The disclosure is further directed toward a method of using a
specially designed packer. The method includes running a packer
downhole into a casing adjacent to a formation. Once the packer,
which has a mandrel having a plurality of debossed areas to reduce
places where sand can accumulate and prevent operation of the
packer and a plurality of holes disposed in the side of the
mandrel, is run down into the hole, the packer can be set in
casing. The formation can also be abrasively perforated and the
resulting perforations can be fractured.
The disclosure is also directed toward a method of supplying fluid
into an annular treating area via downhole piping during a
fracturing operation. The method includes setting a packer at a
predetermined location in a casing, the packer included in a bottom
hole assembly. The method also includes the step of perforating a
formation and fracturing the formation by supplying fracturing
fluid in the casing and outside of the downhole piping. The method
further includes pumping fluid through the downhole piping and out
an opening disposed in a bottom hole assembly while the fracturing
fluid is in the annular space.
BRIEF DESCRIPTION OF THE DRAWINGS
FIG. 1 is a cross-sectional view of a packer constructed in
accordance with the present disclosure.
FIG. 2 is a cross-sectional view of the packer constructed in
accordance with the present disclosure.
FIG. 3A is a perspective view of a mandrel of the packer
constructed in accordance with the present disclosure.
FIG. 3B is another perspective view of the mandrel of the packer
constructed in accordance with the present disclosure.
FIG. 3C is yet another perspective view of the mandrel of the
packer constructed in accordance with the present disclosure.
FIG. 3D is an engineering layout view of the mandrel of the packer
constructed in accordance with the present disclosure.
DETAILED DESCRIPTION OF THE DISCLOSURE
The present disclosure relates to a packer 10 run down into casing
12 in a wellbore.
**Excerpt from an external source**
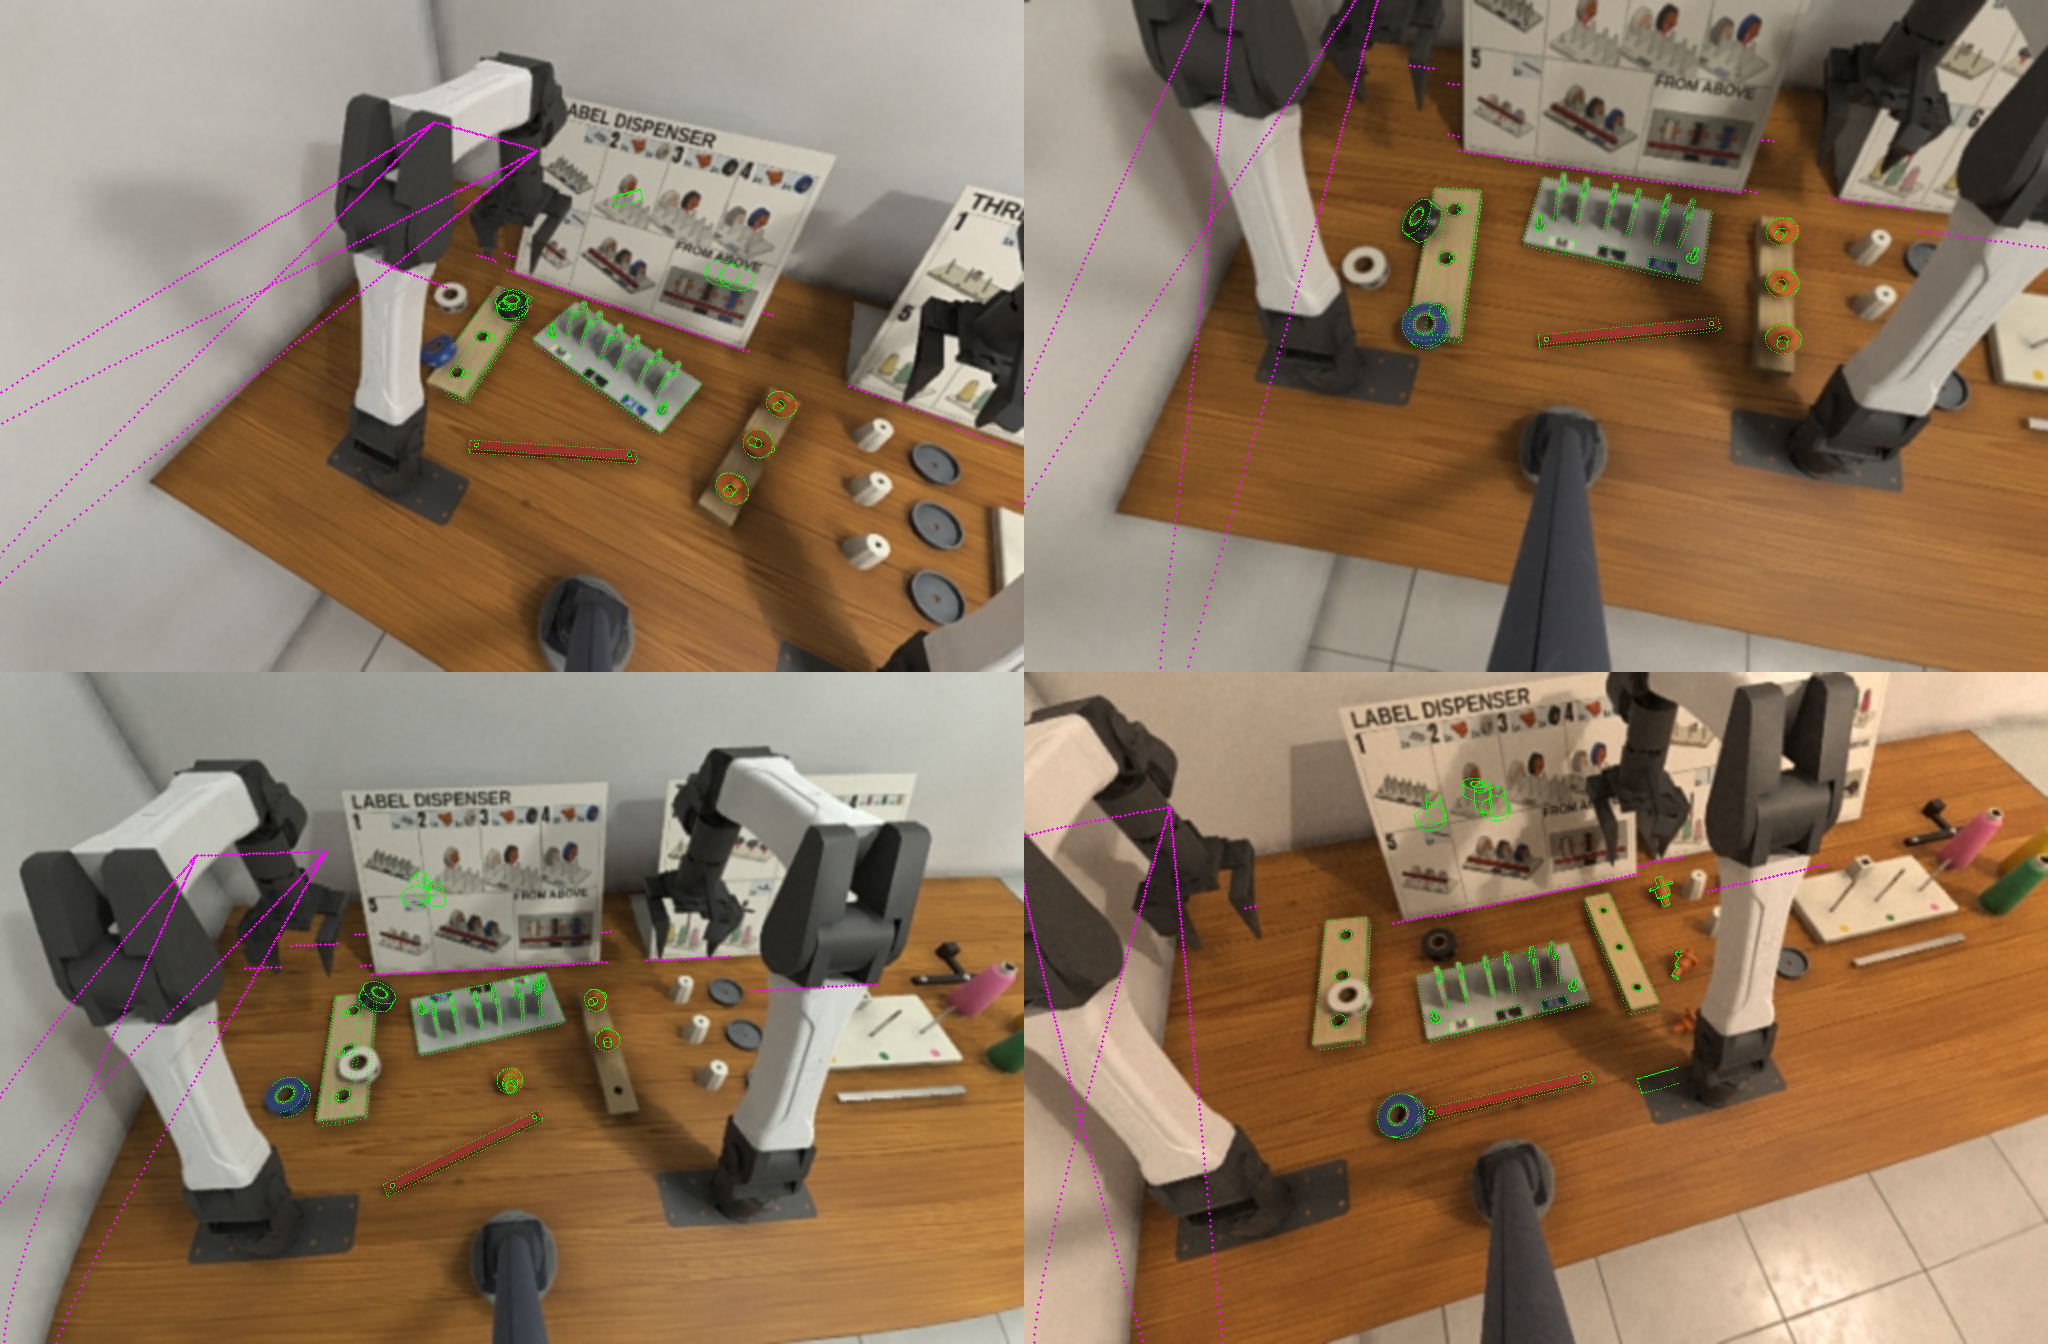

The packer 10 is used to hydraulically isolate an
upper area 14 in the casing 12 from a lower area 16 in the casing
12. The upper area 14 can include perforations that could be
subject to high pressure fracturing operations and the lower area
16 can include fractures from earlier fracturing operations, where
it is desirable to prevent additional fracturing via high pressure
fracturing fluid. The packer 10 described herein is generally
described as a packer used with coiled tubing but it should be
understood that the packer 10 can be used with any type of downhole
piping, such as coiled tubing, drill pipe, drill string, etc.
Referring now to FIGS. 1 and 2, shown therein is the packer 10 in a
first position (FIG. 1) and a second position (FIG. 2). In the
first position, shown in FIG. 1, the packer 10 can be moved inside
the casing 12 and disposed at a predetermined location/depth inside
the casing 12. In the second position, shown in FIG. 2, the packer
10 is shown in a set position inside the casing 12. When the packer
10 is in the set position, the upper area 14 in the casing 12 is
hydraulically isolated from the lower area 16 in the casing 12.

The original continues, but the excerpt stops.